As the 32 Grenfell Tower survivors and bereaved and their families joined with the local Cornish community in the narrow granite street to unveil the sign, Mousehole Male Voice Choir opened the short ceremony with a moving rendition of ‘You’ll Never Walk Alone’.
Esme continued “The project has been characterised by extraordinary coincidence and this old Grenfell connection between Cornwall and Kensington is just such another curious surprise. Mousehole has hosted more than 75 of the 480+ Grenfell guests, so giving this old street a beautiful new sign is the perfect way to mark our solidarity in a lasting way.”
‘The Cornwall community has been with us from the days immediately after the fire, offering respite and friendship hundreds of miles away, which has been a crucial factor in the healing of all those who have visited,’ says Karim Mussilhy, Vice Chair, Grenfell United and one of 32 guests who joined the group holiday this August.
‘This sign provides a permanent marker of the partnership between two diverse communities, to be recognised by generations to come. As our fight for safer housing continues, it’s encouraging to feel the solidarity so strong, even 300 miles away.’

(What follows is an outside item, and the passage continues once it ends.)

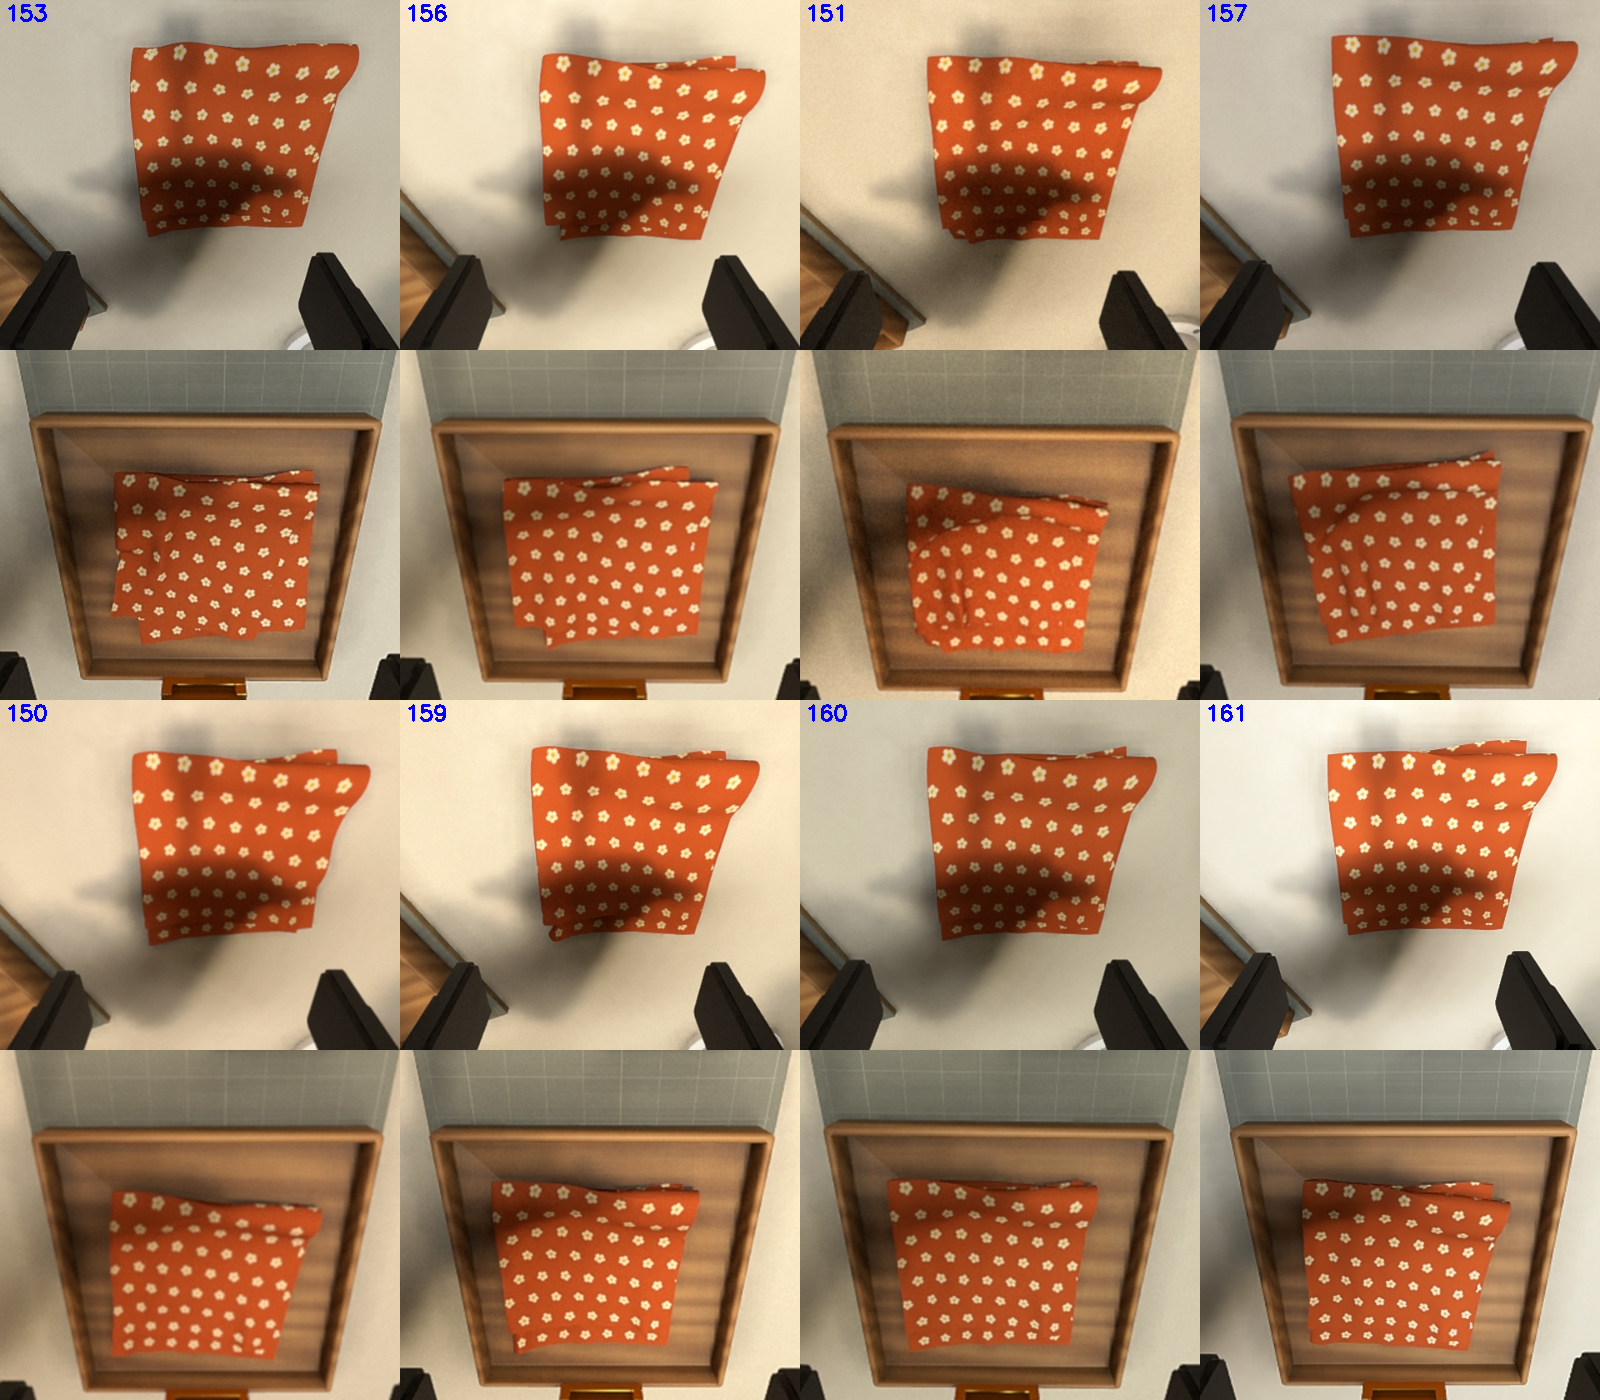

The Lord Lieutenant, Colonel Bolitho addressed the large crowd, reminding everyone of Cornwall’s long tradition of welcoming strangers in times of trouble. He said, “I was very moved by the Cornwall Hugs Grenfell event in Mousehole. It was a true pleasure to meet some of the Grenfell Tower survivors and hear how the Cornish spirit of community and welcome had helped them through their grief. I do congratulate Esmé Page and all involved in her organisation for the brilliant, uplifting and selfless way they have responded to the tragedy two years ago.”
Following the unveiling, the Rt Rvd Bishop Philip of Truro spoke a blessing over the street. ‘This sign will stand for friendship, it will stand for partnership, it will stand for justice, it will stand for the Cornish spirit of One and All and the Grenfell spirit of being united. May those who walk along this street see it and smile and find for themselves, inspiration to partner with others, to grow together and be family together.’
The prominent Grenfell family include Pascoe Grenfell MP (1761-1838), born in Marazion just around the bay from Mousehole. It was after his grandson Field Marshall Francis Wallace Grenfell (1841-1925), Grenfell St in W11 and Grenfell Tower were named.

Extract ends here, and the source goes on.